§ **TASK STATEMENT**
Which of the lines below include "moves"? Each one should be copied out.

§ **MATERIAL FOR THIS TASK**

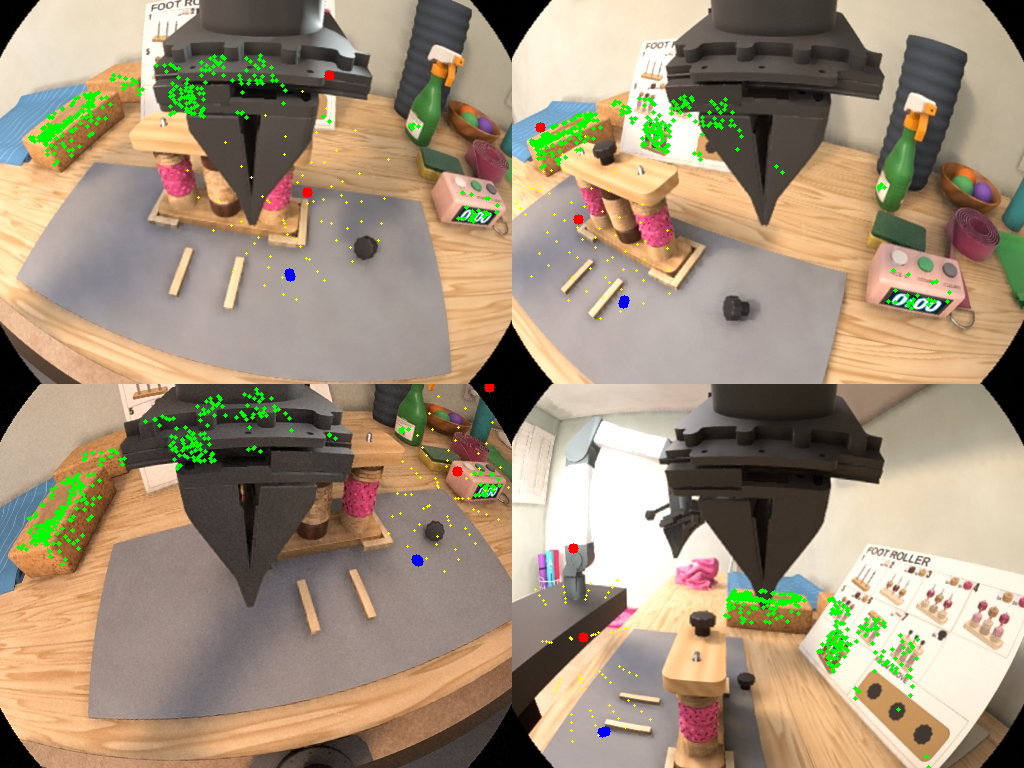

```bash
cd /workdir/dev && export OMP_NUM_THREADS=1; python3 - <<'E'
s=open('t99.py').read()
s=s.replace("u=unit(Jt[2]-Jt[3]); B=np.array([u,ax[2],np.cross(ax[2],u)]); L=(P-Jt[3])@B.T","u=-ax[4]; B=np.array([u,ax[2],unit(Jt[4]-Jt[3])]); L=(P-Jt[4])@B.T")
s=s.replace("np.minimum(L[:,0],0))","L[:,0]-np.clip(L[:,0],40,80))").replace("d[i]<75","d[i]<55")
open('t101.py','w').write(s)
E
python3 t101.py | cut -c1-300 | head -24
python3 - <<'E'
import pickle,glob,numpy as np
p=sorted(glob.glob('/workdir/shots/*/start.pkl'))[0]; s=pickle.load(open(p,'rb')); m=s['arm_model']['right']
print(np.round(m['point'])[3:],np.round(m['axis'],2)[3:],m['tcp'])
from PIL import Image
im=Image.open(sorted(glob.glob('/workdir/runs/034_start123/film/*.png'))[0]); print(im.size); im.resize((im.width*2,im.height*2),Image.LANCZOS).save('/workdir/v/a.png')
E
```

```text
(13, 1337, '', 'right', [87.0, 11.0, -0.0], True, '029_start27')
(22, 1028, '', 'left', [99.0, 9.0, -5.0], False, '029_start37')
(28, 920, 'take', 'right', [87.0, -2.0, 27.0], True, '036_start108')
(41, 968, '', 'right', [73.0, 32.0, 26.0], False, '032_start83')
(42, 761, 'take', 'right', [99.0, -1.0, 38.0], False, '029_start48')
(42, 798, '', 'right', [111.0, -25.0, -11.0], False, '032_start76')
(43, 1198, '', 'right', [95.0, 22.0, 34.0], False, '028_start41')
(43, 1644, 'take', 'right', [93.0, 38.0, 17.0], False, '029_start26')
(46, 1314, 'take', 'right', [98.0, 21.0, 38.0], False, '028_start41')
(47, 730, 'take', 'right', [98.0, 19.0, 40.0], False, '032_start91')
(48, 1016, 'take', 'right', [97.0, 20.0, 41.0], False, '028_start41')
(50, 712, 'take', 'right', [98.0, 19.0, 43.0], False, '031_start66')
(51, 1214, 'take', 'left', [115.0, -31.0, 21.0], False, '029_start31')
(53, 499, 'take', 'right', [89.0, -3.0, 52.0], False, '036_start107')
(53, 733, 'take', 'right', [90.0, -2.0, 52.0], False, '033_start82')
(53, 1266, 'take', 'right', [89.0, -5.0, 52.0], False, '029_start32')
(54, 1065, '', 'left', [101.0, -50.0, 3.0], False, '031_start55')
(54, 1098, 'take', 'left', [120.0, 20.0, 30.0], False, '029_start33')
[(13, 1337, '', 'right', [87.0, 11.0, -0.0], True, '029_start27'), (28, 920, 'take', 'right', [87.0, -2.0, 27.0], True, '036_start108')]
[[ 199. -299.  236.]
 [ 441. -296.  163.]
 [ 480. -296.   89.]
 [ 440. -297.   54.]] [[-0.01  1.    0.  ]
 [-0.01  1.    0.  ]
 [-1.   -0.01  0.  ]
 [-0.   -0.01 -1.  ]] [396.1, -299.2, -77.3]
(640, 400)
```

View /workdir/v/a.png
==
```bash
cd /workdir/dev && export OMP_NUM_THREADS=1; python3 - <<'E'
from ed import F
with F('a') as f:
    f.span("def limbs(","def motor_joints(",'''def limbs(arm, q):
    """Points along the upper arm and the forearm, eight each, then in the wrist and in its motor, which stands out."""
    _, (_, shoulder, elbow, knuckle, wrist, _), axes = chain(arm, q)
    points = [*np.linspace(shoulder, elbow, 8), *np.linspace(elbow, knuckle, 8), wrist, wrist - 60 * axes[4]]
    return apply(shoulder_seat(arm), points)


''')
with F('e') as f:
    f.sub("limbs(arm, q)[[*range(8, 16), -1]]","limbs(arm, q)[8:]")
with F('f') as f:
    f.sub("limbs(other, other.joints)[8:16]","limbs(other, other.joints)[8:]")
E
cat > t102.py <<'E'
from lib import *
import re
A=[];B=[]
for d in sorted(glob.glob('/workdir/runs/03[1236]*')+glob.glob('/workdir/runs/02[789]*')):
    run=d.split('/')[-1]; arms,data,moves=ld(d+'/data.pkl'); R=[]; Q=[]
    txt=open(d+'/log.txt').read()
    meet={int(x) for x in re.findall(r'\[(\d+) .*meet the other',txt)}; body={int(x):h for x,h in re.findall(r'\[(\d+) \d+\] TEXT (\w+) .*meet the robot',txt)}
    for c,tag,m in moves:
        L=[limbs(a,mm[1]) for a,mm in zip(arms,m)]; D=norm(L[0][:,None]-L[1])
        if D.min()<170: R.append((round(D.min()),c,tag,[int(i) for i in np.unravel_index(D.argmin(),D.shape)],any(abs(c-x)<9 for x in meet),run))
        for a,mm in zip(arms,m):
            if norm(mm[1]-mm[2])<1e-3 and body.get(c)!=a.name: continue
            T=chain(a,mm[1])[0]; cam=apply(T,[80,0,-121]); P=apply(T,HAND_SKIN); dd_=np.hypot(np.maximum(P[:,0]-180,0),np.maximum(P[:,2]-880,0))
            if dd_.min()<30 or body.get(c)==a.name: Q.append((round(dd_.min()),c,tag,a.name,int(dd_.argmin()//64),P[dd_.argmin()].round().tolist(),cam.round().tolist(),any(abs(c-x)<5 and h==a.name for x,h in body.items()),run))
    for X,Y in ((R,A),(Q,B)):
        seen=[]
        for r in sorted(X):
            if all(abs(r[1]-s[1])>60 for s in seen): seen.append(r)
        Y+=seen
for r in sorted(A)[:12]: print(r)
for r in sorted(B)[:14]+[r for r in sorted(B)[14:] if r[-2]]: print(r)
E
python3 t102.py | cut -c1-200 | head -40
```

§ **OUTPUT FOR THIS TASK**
    run=d.split('/')[-1]; arms,data,moves=ld(d+'/data.pkl'); R=[]; Q=[]
    for c,tag,m in moves:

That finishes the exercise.